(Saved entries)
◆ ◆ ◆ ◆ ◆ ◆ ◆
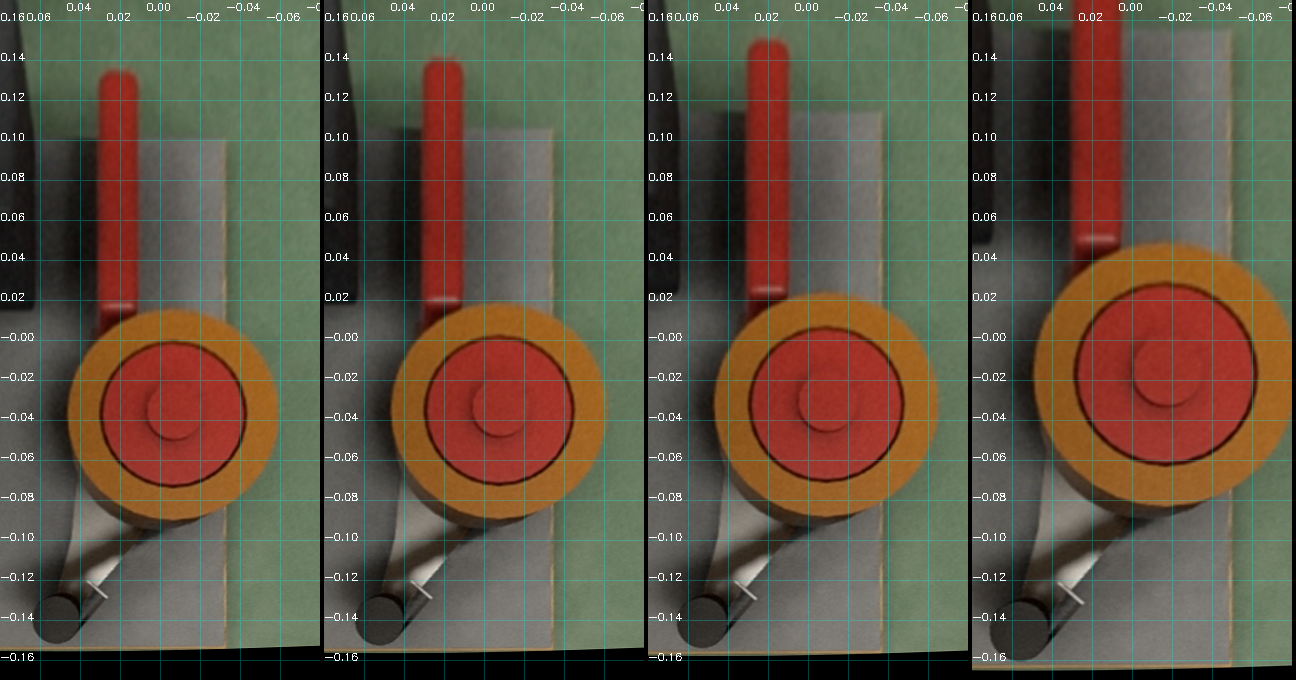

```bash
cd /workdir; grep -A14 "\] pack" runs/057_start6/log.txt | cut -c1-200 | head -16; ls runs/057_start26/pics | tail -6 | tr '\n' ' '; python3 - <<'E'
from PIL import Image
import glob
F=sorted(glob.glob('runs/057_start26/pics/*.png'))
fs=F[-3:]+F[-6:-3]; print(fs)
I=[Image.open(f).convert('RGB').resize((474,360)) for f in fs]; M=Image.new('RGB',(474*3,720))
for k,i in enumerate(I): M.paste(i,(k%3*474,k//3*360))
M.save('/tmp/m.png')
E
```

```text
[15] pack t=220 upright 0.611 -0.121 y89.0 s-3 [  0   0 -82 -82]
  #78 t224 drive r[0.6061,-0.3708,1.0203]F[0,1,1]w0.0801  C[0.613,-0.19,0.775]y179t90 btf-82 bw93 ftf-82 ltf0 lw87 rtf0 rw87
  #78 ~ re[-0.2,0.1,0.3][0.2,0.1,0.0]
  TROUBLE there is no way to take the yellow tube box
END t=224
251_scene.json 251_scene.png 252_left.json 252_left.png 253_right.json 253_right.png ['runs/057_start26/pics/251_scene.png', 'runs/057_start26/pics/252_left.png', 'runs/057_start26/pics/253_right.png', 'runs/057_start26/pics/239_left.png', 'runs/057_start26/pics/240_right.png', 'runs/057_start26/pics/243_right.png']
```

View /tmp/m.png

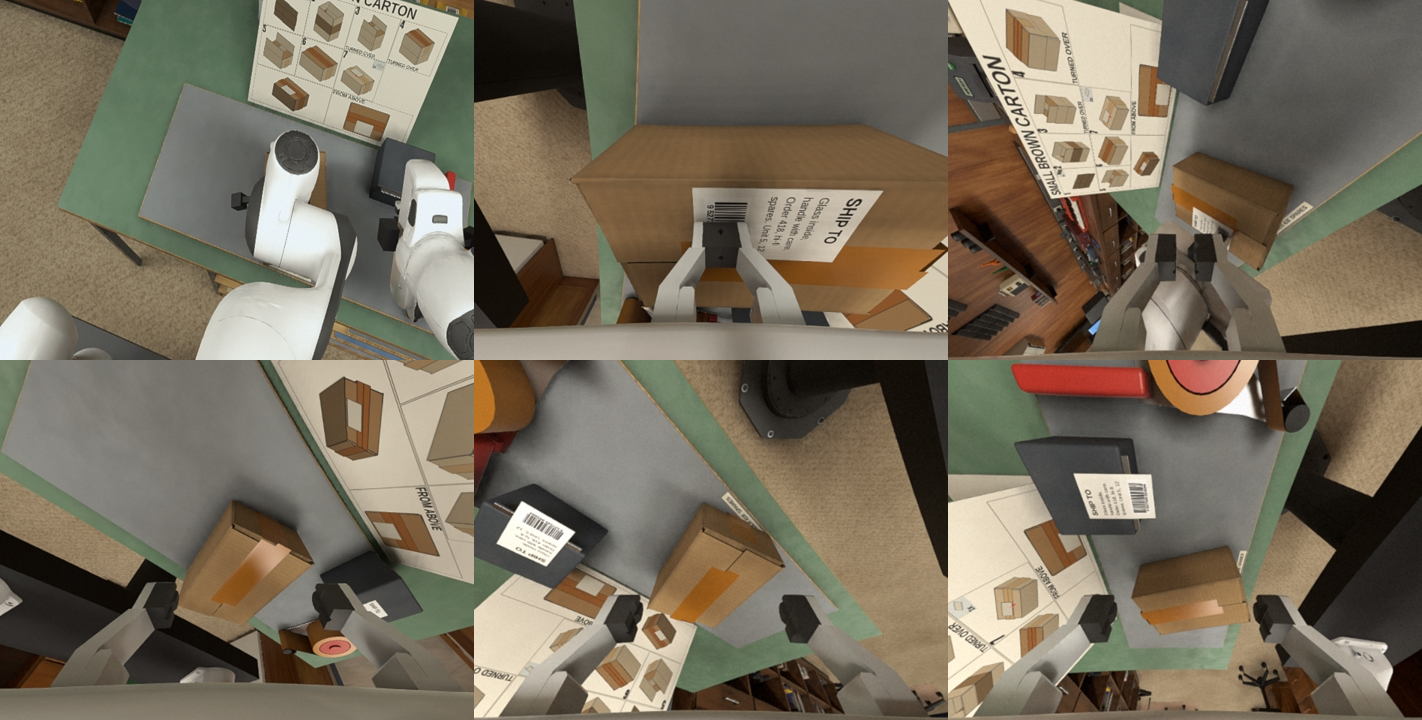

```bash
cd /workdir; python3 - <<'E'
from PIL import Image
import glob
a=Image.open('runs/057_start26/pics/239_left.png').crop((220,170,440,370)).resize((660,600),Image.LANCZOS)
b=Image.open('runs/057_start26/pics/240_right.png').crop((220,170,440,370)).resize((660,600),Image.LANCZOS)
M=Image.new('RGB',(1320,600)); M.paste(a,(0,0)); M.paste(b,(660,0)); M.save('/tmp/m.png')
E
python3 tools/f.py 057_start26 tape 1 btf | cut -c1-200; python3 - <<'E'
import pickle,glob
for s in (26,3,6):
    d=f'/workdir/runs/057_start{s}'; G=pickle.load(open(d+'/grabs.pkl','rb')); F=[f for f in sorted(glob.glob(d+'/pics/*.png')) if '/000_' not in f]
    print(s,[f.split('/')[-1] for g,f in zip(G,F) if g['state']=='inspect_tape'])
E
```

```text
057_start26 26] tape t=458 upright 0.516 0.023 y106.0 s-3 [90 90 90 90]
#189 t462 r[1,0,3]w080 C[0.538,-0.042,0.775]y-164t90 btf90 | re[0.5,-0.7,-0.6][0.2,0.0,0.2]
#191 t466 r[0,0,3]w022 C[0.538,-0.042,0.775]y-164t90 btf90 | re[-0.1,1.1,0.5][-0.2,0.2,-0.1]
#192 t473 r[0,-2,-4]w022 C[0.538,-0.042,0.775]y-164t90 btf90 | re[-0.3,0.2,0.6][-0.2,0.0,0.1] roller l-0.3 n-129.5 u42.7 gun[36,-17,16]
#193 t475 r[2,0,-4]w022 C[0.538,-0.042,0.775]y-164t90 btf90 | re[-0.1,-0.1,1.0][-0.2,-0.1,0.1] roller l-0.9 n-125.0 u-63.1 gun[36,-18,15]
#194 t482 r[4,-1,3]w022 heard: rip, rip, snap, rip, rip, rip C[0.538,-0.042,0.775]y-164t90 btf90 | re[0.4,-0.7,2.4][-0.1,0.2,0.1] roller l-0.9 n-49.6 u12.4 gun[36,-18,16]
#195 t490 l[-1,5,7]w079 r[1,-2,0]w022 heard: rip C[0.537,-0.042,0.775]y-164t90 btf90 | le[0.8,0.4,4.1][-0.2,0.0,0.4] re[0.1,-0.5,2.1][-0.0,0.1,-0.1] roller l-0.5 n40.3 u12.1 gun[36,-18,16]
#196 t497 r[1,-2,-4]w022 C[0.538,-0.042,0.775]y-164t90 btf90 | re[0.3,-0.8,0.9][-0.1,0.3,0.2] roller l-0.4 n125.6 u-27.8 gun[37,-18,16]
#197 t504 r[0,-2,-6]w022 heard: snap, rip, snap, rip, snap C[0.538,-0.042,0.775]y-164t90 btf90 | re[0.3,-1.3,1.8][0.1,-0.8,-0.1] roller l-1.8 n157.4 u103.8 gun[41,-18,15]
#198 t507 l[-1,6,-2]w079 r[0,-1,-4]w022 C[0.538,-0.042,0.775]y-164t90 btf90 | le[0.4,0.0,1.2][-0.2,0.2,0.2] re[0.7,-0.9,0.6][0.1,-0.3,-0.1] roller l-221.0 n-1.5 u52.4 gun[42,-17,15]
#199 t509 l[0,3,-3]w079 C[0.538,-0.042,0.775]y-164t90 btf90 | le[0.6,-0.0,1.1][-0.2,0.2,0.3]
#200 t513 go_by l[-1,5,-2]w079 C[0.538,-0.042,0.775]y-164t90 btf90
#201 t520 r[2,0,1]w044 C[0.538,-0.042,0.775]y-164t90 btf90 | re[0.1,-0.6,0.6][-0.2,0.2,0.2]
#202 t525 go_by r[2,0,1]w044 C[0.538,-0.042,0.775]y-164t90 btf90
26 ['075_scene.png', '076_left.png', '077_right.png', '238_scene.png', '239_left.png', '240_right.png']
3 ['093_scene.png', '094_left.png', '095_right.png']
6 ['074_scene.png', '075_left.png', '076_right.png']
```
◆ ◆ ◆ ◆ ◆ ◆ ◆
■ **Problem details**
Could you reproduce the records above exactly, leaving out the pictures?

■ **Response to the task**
```bash
cd /workdir; grep -A14 "\] pack" runs/057_start6/log.txt | cut -c1-200 | head -16; ls runs/057_start26/pics | tail -6 | tr '\n' ' '; python3 - <<'E'
from PIL import Image
import glob
F=sorted(glob.glob('runs/057_start26/pics/*.png'))
fs=F[-3:]+F[-6:-3]; print(fs)
I=[Image.open(f).convert('RGB').resize((474,360)) for f in fs]; M=Image.new('RGB',(474*3,720))
for k,i in enumerate(I): M.paste(i,(k%3*474,k//3*360))
M.save('/tmp/m.png')
E
```

```text
[15] pack t=220 upright 0.611 -0.121 y89.0 s-3 [  0   0 -82 -82]
  #78 t224 drive r[0.6061,-0.3708,1.0203]F[0,1,1]w0.0801  C[0.613,-0.19,0.775]y179t90 btf-82 bw93 ftf-82 ltf0 lw87 rtf0 rw87
  #78 ~ re[-0.2,0.1,0.3][0.2,0.1,0.0]
  TROUBLE there is no way to take the yellow tube box
END t=224
251_scene.json 251_scene.png 252_left.json 252_left.png 253_right.json 253_right.png ['runs/057_start26/pics/251_scene.png', 'runs/057_start26/pics/252_left.png', 'runs/057_start26/pics/253_right.png', 'runs/057_start26/pics/239_left.png', 'runs/057_start26/pics/240_right.png', 'runs/057_start26/pics/243_right.png']
```

View /tmp/m.png


```bash
cd /workdir; python3 - <<'E'
from PIL import Image
import glob
a=Image.open('runs/057_start26/pics/239_left.png').crop((220,170,440,370)).resize((660,600),Image.LANCZOS)
b=Image.open('runs/057_start26/pics/240_right.png').crop((220,170,440,370)).resize((660,600),Image.LANCZOS)
M=Image.new('RGB',(1320,600)); M.paste(a,(0,0)); M.paste(b,(660,0)); M.save('/tmp/m.png')
E
python3 tools/f.py 057_start26 tape 1 btf | cut -c1-200; python3 - <<'E'
import pickle,glob
for s in (26,3,6):
    d=f'/workdir/runs/057_start{s}'; G=pickle.load(open(d+'/grabs.pkl','rb')); F=[f for f in sorted(glob.glob(d+'/pics/*.png')) if '/000_' not in f]
    print(s,[f.split('/')[-1] for g,f in zip(G,F) if g['state']=='inspect_tape'])
E
```

```text
057_start26 26] tape t=458 upright 0.516 0.023 y106.0 s-3 [90 90 90 90]
#189 t462 r[1,0,3]w080 C[0.538,-0.042,0.775]y-164t90 btf90 | re[0.5,-0.7,-0.6][0.2,0.0,0.2]
#191 t466 r[0,0,3]w022 C[0.538,-0.042,0.775]y-164t90 btf90 | re[-0.1,1.1,0.5][-0.2,0.2,-0.1]
#192 t473 r[0,-2,-4]w022 C[0.538,-0.042,0.775]y-164t90 btf90 | re[-0.3,0.2,0.6][-0.2,0.0,0.1] roller l-0.3 n-129.5 u42.7 gun[36,-17,16]
#193 t475 r[2,0,-4]w022 C[0.538,-0.042,0.775]y-164t90 btf90 | re[-0.1,-0.1,1.0][-0.2,-0.1,0.1] roller l-0.9 n-125.0 u-63.1 gun[36,-18,15]
#194 t482 r[4,-1,3]w022 heard: rip, rip, snap, rip, rip, rip C[0.538,-0.042,0.775]y-164t90 btf90 | re[0.4,-0.7,2.4][-0.1,0.2,0.1] roller l-0.9 n-49.6 u12.4 gun[36,-18,16]
#195 t490 l[-1,5,7]w079 r[1,-2,0]w022 heard: rip C[0.537,-0.042,0.775]y-164t90 btf90 | le[0.8,0.4,4.1][-0.2,0.0,0.4] re[0.1,-0.5,2.1][-0.0,0.1,-0.1] roller l-0.5 n40.3 u12.1 gun[36,-18,16]
#196 t497 r[1,-2,-4]w022 C[0.538,-0.042,0.775]y-164t90 btf90 | re[0.3,-0.8,0.9][-0.1,0.3,0.2] roller l-0.4 n125.6 u-27.8 gun[37,-18,16]
#197 t504 r[0,-2,-6]w022 heard: snap, rip, snap, rip, snap C[0.538,-0.042,0.775]y-164t90 btf90 | re[0.3,-1.3,1.8][0.1,-0.8,-0.1] roller l-1.8 n157.4 u103.8 gun[41,-18,15]
#198 t507 l[-1,6,-2]w079 r[0,-1,-4]w022 C[0.538,-0.042,0.775]y-164t90 btf90 | le[0.4,0.0,1.2][-0.2,0.2,0.2] re[0.7,-0.9,0.6][0.1,-0.3,-0.1] roller l-221.0 n-1.5 u52.4 gun[42,-17,15]
#199 t509 l[0,3,-3]w079 C[0.538,-0.042,0.775]y-164t90 btf90 | le[0.6,-0.0,1.1][-0.2,0.2,0.3]
#200 t513 go_by l[-1,5,-2]w079 C[0.538,-0.042,0.775]y-164t90 btf90
#201 t520 r[2,0,1]w044 C[0.538,-0.042,0.775]y-164t90 btf90 | re[0.1,-0.6,0.6][-0.2,0.2,0.2]
#202 t525 go_by r[2,0,1]w044 C[0.538,-0.042,0.775]y-164t90 btf90
26 ['075_scene.png', '076_left.png', '077_right.png', '238_scene.png', '239_left.png', '240_right.png']
3 ['093_scene.png', '094_left.png', '095_right.png']
6 ['074_scene.png', '075_left.png', '076_right.png']
```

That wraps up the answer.